【因幡の白兎(いなばのしろうさぎ)】とは?神話のあらすじと教訓をわかりやすく解説します!

神話エピソード

日本神話の中でも、子どもから大人まで広く親しまれている物語が「因幡の白兎(いなばのしろうさぎ)」です。舞台は神話の国・出雲。主人公は後に「だいこくさま」として信仰される大国主大神(おおくにぬしのおおかみ)です。この記事では、因幡の白兎のあらすじや物語の背景、そして神話が伝える大切なメッセージについて解説します。

因幡の白兎のあらすじ

八上比売をめぐる兄弟神の旅

昔、出雲の国にだいこくさま(大国主大神)という心優しい神様がいました。

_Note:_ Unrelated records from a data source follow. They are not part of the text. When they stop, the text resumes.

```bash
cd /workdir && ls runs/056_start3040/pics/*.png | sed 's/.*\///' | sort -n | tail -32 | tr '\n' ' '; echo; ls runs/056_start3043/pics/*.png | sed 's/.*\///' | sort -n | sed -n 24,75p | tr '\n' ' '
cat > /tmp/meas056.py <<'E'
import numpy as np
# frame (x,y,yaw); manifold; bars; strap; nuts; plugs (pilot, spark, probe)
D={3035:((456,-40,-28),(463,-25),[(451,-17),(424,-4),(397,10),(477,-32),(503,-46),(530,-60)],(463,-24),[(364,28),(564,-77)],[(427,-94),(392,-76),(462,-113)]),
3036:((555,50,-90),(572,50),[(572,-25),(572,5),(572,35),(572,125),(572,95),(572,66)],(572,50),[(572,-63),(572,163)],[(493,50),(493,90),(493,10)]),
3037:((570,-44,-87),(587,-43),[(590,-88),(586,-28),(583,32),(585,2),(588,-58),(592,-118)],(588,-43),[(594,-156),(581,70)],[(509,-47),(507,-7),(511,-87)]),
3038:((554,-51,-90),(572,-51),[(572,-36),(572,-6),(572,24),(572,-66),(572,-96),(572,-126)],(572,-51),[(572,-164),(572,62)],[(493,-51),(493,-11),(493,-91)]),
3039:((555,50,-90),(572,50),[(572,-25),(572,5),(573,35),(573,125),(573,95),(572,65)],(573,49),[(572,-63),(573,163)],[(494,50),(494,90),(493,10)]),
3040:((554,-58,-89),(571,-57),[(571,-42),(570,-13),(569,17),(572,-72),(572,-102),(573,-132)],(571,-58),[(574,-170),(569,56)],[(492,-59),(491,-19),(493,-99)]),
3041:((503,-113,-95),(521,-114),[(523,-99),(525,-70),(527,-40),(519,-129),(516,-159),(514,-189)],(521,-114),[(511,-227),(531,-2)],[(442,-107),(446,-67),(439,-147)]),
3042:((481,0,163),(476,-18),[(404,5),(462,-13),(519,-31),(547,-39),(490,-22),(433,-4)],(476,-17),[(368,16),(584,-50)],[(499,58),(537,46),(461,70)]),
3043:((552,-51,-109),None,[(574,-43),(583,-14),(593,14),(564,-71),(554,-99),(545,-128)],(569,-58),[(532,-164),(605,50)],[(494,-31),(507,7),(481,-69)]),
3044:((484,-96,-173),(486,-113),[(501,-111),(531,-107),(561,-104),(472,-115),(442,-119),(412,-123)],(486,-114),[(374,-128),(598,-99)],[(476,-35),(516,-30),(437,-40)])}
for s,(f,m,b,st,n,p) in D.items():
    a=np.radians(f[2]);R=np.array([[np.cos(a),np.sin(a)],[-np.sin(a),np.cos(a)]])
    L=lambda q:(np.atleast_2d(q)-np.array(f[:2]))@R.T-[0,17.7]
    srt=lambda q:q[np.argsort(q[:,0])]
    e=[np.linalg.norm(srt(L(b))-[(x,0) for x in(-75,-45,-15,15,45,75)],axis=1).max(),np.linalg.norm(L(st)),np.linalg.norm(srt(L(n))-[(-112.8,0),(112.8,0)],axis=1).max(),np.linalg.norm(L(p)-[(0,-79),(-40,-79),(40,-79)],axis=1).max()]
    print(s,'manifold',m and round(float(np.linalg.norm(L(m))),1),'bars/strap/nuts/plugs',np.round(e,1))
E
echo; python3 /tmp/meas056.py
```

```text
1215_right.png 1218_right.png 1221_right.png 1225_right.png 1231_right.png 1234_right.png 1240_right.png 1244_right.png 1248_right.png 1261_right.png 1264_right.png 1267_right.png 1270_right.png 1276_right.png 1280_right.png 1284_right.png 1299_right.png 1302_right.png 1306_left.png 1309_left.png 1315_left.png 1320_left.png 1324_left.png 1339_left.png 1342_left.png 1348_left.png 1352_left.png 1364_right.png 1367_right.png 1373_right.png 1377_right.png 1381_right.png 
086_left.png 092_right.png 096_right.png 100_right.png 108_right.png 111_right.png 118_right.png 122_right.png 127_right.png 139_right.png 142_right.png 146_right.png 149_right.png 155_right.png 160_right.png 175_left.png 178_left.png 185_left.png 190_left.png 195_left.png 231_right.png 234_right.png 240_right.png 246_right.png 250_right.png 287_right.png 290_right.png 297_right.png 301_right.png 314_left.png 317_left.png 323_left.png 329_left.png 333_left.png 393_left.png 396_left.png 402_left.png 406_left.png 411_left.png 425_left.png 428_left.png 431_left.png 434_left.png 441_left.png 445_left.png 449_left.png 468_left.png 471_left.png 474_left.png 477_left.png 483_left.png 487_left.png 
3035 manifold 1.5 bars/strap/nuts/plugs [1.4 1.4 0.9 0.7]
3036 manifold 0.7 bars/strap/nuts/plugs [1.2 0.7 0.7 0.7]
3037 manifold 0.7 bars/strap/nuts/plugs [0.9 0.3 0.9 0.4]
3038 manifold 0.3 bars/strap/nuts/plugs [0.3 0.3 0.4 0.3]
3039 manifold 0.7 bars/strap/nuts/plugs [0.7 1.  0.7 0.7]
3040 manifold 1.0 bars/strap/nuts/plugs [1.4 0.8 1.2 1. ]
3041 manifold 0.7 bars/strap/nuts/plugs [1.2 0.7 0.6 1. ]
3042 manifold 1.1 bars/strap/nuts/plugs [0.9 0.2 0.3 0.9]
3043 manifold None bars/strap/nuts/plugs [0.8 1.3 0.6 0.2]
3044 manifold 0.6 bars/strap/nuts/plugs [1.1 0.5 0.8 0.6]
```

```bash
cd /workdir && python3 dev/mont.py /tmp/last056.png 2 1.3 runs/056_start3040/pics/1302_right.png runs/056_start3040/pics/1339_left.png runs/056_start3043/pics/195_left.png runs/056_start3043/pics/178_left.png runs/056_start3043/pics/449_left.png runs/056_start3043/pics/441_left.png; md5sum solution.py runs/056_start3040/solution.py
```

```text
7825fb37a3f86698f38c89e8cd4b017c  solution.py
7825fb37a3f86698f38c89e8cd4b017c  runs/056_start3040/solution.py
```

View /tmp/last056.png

だいこくさまにはたくさんの兄弟神がいましたが、兄弟たちは因幡の国に住む美しい八上比売(やかみひめ)に求婚しようと旅に出ます。だいこくさまは兄弟たちの荷物を背負わされ、まるで家来のように一番後ろを歩くことになりました。

皮をはがれたうさぎとの出会い

因幡の国の気多の岬にさしかかったとき、兄弟神たちは体の皮をはがされ、泣いている一匹のうさぎを見つけます。しかし兄弟たちは、うさぎを助けるどころか意地悪をします。「海水を浴びて風に当たるとよい」と嘘を教えたのです。うさぎは言われた通りにしましたが、傷口はさらに悪化し強い痛みに苦しむことになりました。

うさぎが皮をはがされた理由

やがて後からやってきただいこくさまが、泣いているうさぎに事情をたずねます。うさぎは、もともと隠岐の島に住んでおり、因幡の国へ渡りたいと考えていました。そこでワニ(神話ではサメを指すともいわれます)をだまして背中を並べさせ、その上を渡ろうとしました。しかし最後に油断してだましたことを明かしてしまい、怒ったワニたちに皮をはがされてしまったのです。

だいこくさまのやさしさ

事情を聞いただいこくさまは、うさぎにこう教えました。「すぐに真水で体を洗い、蒲(がま)の花の上に寝転びなさい。」うさぎはその通りにすると、みるみるうちに傷が癒え、元の白く美しい姿に戻りました。心優しいだいこくさまの行いに感謝したうさぎは、八上比売が選ぶのは兄弟ではなく、だいこくさまであると予言します。その言葉どおり、八上比売が求めたのはだいこくさまだったのです。

因幡の白兎が伝える教訓

思いやりの心の大切さ

この物語は、「意地悪」と「思いやり」の対比が印象的です。兄弟神はうさぎをだまし、だいこくさまは真心で救いました。その違いが、最終的な結果を大きく分けることになります。

誠実さが良縁を結ぶ

だいこくさまは、のちに縁結びの神様として広く信仰されます。因幡の白兎の物語は、思いやりや誠実さこそが良いご縁を結ぶという象徴的なエピソードでもあります。

出雲神話と大国主大神

出雲は「八雲立つ出雲」と称される神話の国です。その中心が、大国主大神をお祀りする出雲大社です。大国主大神は“だいこくさま”として全国で親しまれ、国づくりの神、そして縁結びの神として信仰されています。因幡の白兎の物語は、その優しさと御神徳を象徴する代表的な神話として知られています。